Carbonyl Compounds

 
 

Aldehydes and ketones

Aldehydes and ketones are carbonyl compounds — they contain the carbonyl (C=O) functional group.

  • Aldehydes have the carbonyl group at the end of the compound (-CHO) while ketones have the carbonyl group in the middle of the chain (R-C=O-R).

  • Aldehydes are named by adding the ending –al and ketones are named with the ending –one.

 
 

Reactions of aldehydes and ketones

Aldehydes are made by oxidising primary alcohols using acidified potassium dichromate. You prepare aldehydes using distillation, in which the oxidation product is immediately removed through evaporation and condensation.
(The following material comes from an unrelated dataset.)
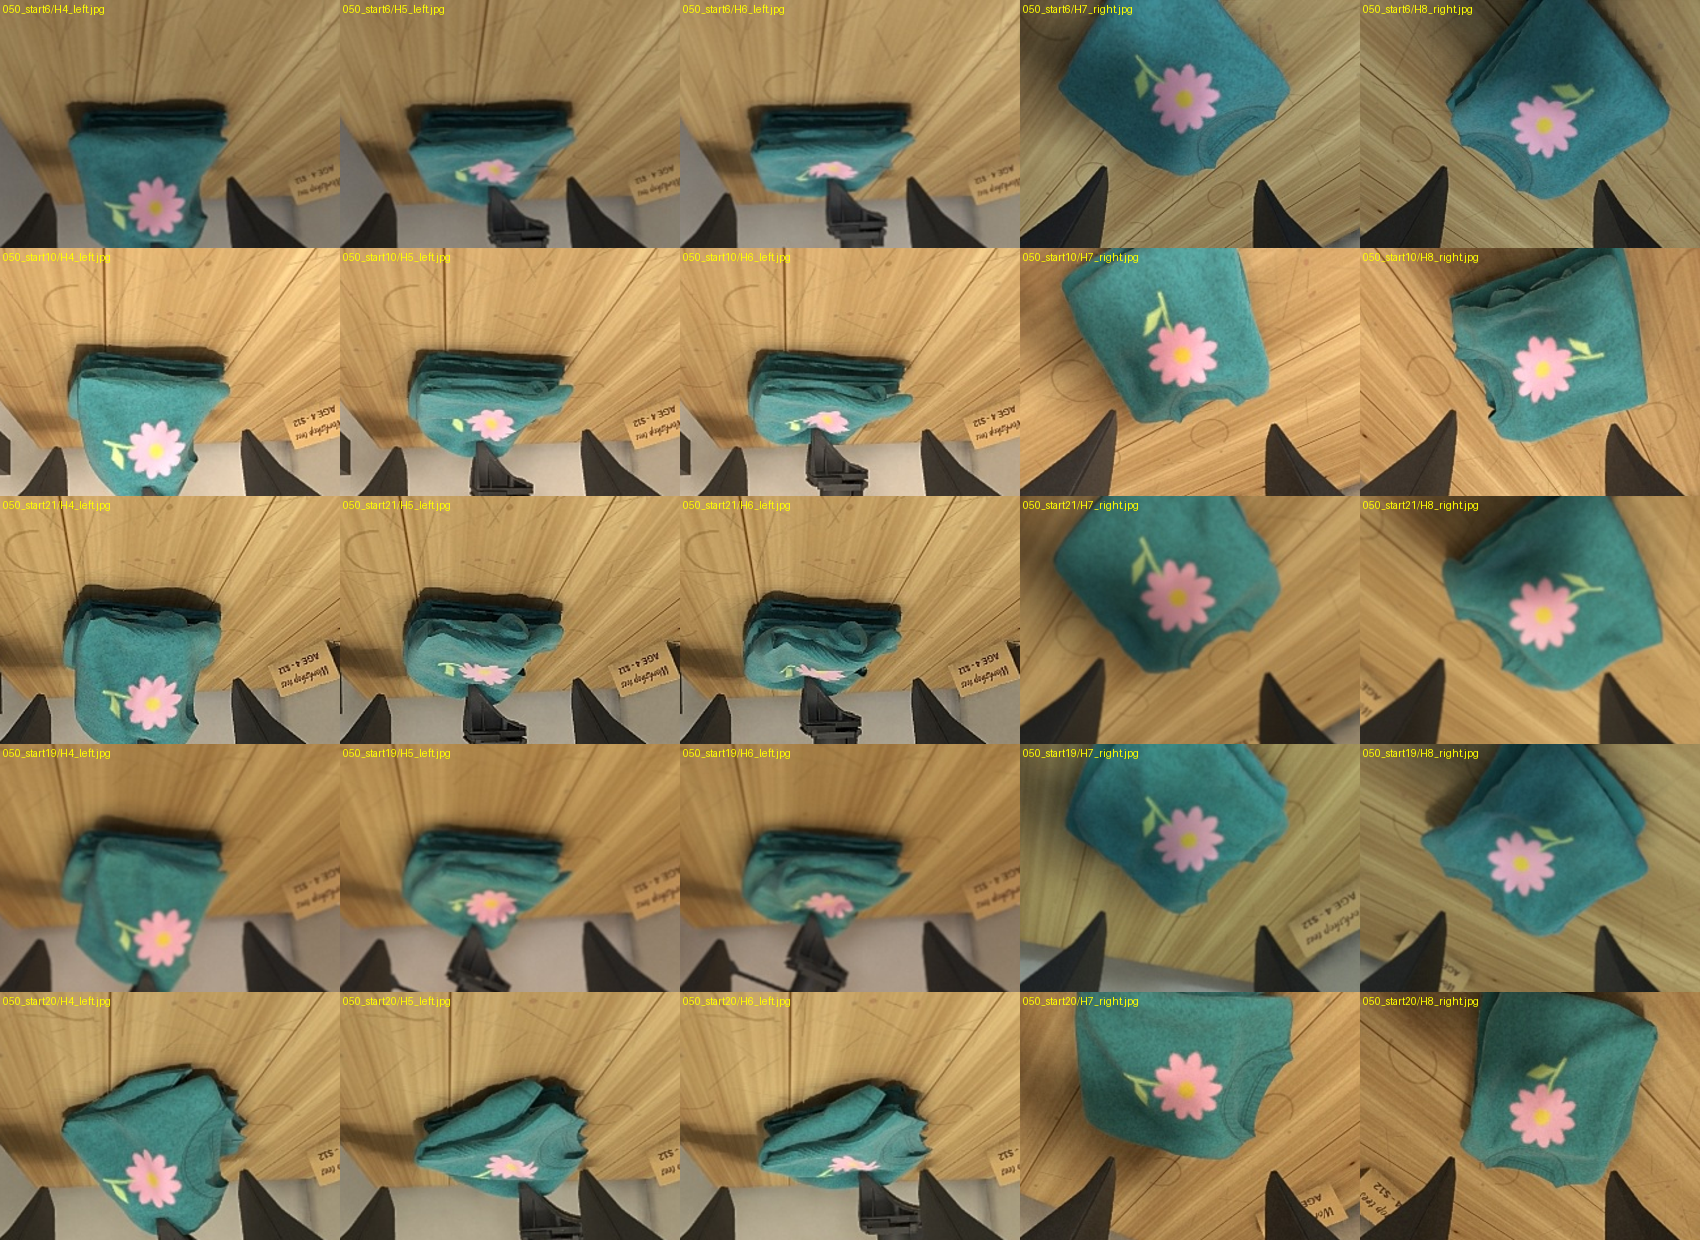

Repeated cycles of evaporation and condensation through reflux would further oxidise the aldehyde into a carboxylic acid.

 
 

Ketones are prepared by refluxing secondary alcohols with acidified potassium dichromate.

 
 

The reverse of this reaction can be carried out using a reducing agent such as sodium borohydride (NaBH4). Aldehydes are reduced to primary alcohols and ketones are reduced to secondary alcohols. This is a nucleophilic addition reaction with the hydride ion acting as a nucleophile. Nucleophiles are species with a lone pair of electrons that are attracted to positive charges – in this case it’s the slightly positive carbon on the carbonyl bond.

 
 

The reaction can be broken down into the following steps:

  1. The hydride nucleophile attacks the slightly positive carbon atom on the carbonyl functional group.

  2. The double bond of the C=O group breaks, with the bonding electrons being taken by oxygen. A negatively charged intermediate is formed.

  3. The lone pair of electrons on the oxygen attacks a water molecule, forming the alcohol and a hydroxide ion.

Hydrogen cyanide reacts with aldehydes and ketones in the same way, except the cyanide ion is the nucleophile. A hydroxynitrile is the product of this nucleophilic addition reaction.

 
 

Here’s a breakdown of the steps involved:

  1. The cyanide nucleophile attacks he slightly positive carbon atom on the C=O group.

  2. The double bond between carbon and oxygen breaks, with both electrons from the double bond transferred to oxygen. A negatively charged intermediate is formed.

  3. The lone pair of electrons on the oxygen are donated to a hydrogen ion (from HCN) to form a hydroxyl group. A hydroxynitrile is formed.

In the lab, sodium cyanide would be used instead of hydrogen cyanide as it is less toxic. These preparations should always be done in a fume cupboard.


Tests for carbonyl compounds

Test for the presence of the carbonyl functional group (C=O) using 2,4-dinitrophenylhydrazine, 2,4-DNP (Brady’s reagent.)

  • 2,4-DNP is dissolved in methanol and concentrated sulfuric acid then added to the unknown sample.

  • If an orange precipitate forms, the sample contains a ketone or an aldehyde.

You can then identify the compound — different aldehydes and ketones have established crystalline melting points.

  • Crystallise the compound and record its melting point.

  • Compare to published data book values to identify the carbonyl compound.

There’s another test that can be used to distinguish between an aldehyde and a ketone:

  • Add Tollens’ reagent to the unknown sample — it forms a silver mirror if an aldehyde is present. Nothing will be seen if the sample is a ketone.

  • Tollens’ reagent contains silver nitrate dissolved in ammonia solution — this oxidises aldehydes into carboxylic acids. Ketones cannot be further oxidised, which is why they don’t give a result in this test.